Right relied upon by first applicant

 

[21]       The first applicant denies liability to the third respondent by reason of a chain of events, alleged by it to have commenced with the transfer of its logistics business to the second applicant in November 2018.

 

[22]       The first applicant provided no evidence of such transfer in its founding affidavit, save for a letter which was addressed to its employees in January 2019 advising them of this apparent occurrence. When challenged by the third respondent, it annexed a portion of what it purported to be a ‘Section 197 Transfer Agreement’ to its replying affidavit. The portion annexed is incomplete and evinces neither the signatures of the representatives of the respective parties nor even the date upon which it was alleged to have been entered into. A vast portion of the agreement annexed comprises mere repetition of certain of the provisions of section 197 of the LRA, devoid of any real substance, save that the date of transfer is noted as being 14 November 2018.

 

[23]       The portion thereof upon which the first applicant relies (with its numerous grammatical and typographical errors left unchanged) reads as follows,

 

5.      BIG V HOLDINGS Liability in terms of Section 197(7)

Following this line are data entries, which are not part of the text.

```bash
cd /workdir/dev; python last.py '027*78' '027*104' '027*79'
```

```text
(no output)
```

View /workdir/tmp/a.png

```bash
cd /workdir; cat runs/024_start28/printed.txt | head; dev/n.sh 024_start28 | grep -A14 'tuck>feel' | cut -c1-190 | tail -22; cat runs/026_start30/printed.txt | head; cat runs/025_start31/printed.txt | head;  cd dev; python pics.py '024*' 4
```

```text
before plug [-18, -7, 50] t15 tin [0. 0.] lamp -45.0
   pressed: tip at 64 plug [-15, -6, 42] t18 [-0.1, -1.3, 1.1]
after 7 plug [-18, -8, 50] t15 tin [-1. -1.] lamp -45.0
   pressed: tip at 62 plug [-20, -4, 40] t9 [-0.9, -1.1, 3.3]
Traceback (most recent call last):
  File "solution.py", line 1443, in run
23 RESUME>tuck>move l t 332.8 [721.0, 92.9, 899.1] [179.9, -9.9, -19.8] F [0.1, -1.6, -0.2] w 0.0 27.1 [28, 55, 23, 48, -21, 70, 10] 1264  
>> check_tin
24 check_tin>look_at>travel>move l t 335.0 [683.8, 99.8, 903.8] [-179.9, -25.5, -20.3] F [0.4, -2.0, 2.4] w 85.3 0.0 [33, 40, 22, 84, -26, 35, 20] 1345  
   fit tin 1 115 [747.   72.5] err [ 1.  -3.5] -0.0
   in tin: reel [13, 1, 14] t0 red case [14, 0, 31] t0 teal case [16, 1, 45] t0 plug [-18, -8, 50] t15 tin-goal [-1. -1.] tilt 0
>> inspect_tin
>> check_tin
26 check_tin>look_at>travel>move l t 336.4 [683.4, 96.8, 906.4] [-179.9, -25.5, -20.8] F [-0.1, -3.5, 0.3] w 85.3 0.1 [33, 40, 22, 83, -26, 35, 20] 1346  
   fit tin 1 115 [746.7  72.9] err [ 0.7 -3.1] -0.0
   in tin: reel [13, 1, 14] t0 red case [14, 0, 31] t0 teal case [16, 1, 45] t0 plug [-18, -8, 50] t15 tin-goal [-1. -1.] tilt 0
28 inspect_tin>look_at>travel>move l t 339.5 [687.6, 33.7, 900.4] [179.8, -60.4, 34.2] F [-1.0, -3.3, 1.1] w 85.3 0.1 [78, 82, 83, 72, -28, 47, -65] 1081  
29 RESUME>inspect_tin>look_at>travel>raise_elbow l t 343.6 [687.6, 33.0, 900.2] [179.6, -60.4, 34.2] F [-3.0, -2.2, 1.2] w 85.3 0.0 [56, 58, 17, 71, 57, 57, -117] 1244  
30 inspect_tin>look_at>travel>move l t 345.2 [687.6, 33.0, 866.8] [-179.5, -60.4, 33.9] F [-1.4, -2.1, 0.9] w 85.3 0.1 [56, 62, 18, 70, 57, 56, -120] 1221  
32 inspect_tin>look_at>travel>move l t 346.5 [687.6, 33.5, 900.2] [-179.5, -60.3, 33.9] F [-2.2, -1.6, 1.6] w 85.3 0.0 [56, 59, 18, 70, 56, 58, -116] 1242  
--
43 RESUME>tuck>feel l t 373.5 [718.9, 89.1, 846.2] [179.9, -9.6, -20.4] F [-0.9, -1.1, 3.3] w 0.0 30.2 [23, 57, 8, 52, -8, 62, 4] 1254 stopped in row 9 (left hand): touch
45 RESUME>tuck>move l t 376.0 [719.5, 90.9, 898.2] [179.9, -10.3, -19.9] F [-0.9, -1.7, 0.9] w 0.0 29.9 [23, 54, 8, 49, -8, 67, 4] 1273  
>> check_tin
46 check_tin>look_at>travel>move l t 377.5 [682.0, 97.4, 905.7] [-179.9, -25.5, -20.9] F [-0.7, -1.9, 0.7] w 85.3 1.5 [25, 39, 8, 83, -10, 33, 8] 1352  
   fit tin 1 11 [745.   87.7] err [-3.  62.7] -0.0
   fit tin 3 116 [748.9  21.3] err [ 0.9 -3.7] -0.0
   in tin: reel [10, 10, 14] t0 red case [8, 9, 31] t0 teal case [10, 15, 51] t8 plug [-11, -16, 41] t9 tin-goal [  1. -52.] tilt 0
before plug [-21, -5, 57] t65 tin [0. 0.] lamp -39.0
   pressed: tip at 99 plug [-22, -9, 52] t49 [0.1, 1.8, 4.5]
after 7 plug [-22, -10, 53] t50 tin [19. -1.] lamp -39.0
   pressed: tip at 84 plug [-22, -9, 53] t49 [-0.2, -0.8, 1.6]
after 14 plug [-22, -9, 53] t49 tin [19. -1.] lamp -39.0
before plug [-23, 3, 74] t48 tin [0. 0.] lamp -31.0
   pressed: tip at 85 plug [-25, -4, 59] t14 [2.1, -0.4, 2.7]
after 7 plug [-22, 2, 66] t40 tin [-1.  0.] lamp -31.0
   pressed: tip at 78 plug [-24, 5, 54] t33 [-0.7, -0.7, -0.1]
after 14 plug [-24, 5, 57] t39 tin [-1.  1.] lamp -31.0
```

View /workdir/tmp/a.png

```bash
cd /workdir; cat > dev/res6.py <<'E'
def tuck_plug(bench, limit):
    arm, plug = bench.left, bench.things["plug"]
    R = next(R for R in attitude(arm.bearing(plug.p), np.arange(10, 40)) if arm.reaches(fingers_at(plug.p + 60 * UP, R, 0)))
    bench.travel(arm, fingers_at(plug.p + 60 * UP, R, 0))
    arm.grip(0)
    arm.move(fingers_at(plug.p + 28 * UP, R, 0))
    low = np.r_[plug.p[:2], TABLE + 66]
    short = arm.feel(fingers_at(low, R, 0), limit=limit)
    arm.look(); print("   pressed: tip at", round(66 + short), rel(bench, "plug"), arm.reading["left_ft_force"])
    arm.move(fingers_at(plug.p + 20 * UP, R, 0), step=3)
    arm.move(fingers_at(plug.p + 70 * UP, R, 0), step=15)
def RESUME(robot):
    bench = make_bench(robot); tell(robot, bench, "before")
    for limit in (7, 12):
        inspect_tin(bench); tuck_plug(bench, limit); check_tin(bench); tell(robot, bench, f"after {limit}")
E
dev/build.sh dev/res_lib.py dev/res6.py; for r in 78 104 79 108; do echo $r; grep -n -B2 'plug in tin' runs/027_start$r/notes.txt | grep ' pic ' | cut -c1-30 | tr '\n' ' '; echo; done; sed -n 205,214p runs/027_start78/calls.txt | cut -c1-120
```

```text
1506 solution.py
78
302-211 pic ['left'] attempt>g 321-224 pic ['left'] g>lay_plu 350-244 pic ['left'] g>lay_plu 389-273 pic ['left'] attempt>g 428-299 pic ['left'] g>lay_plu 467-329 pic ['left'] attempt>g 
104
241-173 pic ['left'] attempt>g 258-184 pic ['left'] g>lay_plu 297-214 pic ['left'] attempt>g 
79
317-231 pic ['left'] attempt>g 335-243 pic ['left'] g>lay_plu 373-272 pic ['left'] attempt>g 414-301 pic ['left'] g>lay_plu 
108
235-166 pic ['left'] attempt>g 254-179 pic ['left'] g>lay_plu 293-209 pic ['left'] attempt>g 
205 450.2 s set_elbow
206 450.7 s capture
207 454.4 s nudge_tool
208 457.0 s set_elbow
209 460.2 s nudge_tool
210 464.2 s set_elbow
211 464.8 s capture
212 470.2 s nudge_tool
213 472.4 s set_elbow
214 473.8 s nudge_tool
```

The companies agree to a valuation of accrued benefits and payments as the date of in respect of transferring employees

 

5.1       For the purpose of the subsection, the collective agreements and arbitration awards that bound the Old employer in respect of the employees to be transferred, immediately before the date of transfer

5.2       Basic Salaries are to remain as per the NBCRFI National Salary Schedule and negotiated salary increases annually for all employees

5.3       Severance pay due to employees

5.4       Any payments due to the employees in terms of overtime etc

5.5       Payment of an paying over the any agreed contributions to pension/provident funds to Liberty Pension Fund

5.6       Compliance with the terms and conditions of NBCRFI Collective Main Agreement

5.7       UIF Obligations

5.6       Recognition of previous service of old employer

5.7       Big V Holdings will be liable for any claims from the employees or Compliance Orders from the NBCRFI in terms of Breach of collective Main Agreement that where such liability or claim Occurred prior to the transfer.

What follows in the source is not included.